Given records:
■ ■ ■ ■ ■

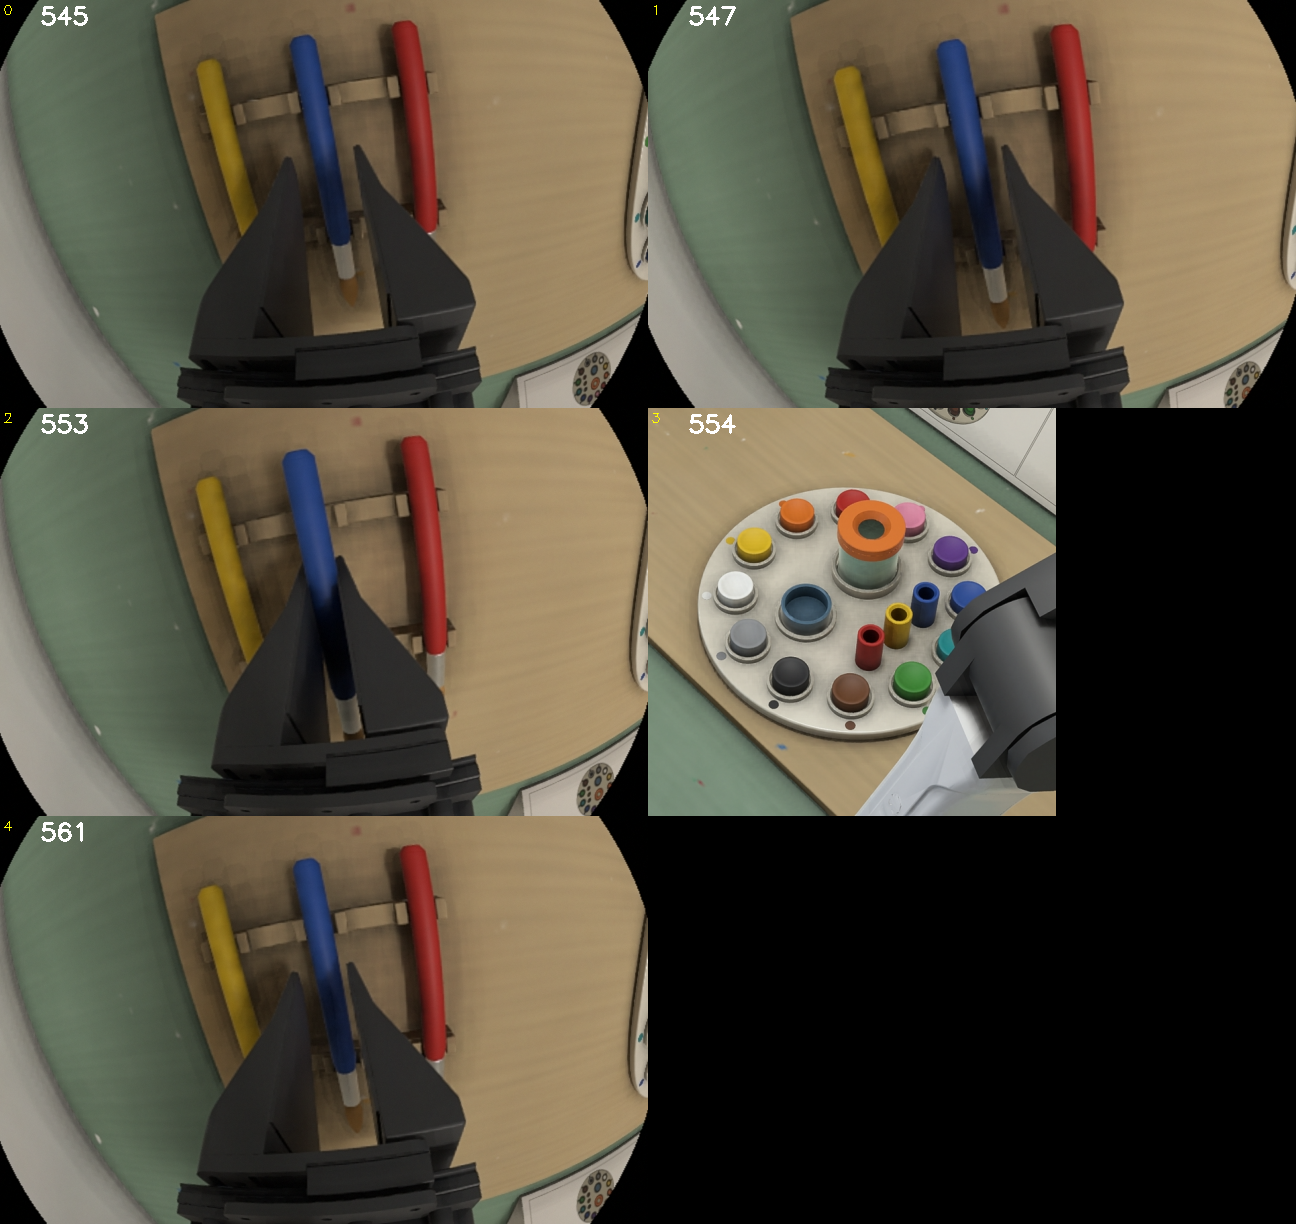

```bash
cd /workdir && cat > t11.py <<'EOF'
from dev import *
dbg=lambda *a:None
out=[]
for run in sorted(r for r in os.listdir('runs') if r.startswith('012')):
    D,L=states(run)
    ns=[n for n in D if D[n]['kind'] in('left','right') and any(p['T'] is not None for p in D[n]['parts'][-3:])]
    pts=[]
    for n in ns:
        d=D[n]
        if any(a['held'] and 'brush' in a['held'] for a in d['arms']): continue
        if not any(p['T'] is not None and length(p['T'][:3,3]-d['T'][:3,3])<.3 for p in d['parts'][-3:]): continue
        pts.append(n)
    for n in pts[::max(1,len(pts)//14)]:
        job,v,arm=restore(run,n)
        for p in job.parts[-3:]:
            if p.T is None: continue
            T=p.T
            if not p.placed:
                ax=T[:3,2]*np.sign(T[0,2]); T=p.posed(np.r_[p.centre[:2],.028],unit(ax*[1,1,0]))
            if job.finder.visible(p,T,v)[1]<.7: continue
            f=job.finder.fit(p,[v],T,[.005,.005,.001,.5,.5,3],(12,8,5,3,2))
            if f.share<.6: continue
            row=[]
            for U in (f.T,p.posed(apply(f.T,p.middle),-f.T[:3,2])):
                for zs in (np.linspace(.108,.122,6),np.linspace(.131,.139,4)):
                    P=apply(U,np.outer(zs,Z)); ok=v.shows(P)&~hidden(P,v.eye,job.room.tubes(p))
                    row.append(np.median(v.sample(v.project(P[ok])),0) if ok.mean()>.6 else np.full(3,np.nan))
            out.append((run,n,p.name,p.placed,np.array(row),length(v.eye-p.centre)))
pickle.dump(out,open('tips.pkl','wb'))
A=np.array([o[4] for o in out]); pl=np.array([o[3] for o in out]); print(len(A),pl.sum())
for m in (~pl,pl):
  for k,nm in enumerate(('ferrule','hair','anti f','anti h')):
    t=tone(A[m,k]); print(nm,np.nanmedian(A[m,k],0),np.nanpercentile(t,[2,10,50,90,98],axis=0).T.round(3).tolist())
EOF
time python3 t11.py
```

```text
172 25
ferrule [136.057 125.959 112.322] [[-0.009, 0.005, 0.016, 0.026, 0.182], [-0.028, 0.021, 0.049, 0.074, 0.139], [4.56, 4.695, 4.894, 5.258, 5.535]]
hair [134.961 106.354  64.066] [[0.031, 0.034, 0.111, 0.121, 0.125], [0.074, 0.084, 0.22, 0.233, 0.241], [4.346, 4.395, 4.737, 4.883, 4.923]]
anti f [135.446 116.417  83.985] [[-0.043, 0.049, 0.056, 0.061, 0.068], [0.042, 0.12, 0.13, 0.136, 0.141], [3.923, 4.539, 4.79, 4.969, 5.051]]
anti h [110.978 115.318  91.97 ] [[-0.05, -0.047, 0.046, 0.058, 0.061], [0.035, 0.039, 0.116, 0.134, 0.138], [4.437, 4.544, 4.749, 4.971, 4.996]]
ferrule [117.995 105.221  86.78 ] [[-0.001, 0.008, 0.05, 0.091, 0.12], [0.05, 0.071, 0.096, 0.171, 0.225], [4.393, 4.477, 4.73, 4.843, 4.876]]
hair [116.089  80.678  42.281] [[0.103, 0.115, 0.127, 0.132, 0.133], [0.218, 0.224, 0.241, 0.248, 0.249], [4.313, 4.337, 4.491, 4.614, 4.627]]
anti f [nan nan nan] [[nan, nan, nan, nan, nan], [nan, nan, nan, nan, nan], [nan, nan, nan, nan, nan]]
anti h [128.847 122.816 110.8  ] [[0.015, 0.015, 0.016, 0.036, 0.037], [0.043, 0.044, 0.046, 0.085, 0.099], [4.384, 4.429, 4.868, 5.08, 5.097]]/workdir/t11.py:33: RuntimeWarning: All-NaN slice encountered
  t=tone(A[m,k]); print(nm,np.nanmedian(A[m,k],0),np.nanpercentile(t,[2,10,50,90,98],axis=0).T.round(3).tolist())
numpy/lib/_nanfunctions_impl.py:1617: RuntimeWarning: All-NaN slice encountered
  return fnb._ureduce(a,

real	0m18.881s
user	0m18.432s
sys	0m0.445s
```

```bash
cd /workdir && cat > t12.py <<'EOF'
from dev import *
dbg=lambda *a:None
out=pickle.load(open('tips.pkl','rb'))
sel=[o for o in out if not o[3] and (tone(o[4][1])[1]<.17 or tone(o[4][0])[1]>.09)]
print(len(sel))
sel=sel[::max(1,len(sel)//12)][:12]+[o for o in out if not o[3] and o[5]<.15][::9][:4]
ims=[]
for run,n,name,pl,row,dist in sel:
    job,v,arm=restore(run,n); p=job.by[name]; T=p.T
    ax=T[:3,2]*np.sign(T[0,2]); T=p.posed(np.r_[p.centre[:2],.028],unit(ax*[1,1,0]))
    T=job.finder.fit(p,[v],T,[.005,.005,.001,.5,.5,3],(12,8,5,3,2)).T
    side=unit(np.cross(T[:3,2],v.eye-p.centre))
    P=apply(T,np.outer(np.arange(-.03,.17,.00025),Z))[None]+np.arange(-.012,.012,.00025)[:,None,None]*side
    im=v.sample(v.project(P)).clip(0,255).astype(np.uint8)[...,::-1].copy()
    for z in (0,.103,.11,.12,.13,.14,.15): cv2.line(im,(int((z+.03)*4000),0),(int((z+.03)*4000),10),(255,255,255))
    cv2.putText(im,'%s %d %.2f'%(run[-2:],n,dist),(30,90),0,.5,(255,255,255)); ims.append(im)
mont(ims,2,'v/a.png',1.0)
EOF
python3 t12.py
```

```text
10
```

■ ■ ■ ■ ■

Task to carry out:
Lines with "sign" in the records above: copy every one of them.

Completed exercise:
                ax=T[:3,2]*np.sign(T[0,2]); T=p.posed(np.r_[p.centre[:2],.028],unit(ax*[1,1,0]))
    ax=T[:3,2]*np.sign(T[0,2]); T=p.posed(np.r_[p.centre[:2],.028],unit(ax*[1,1,0]))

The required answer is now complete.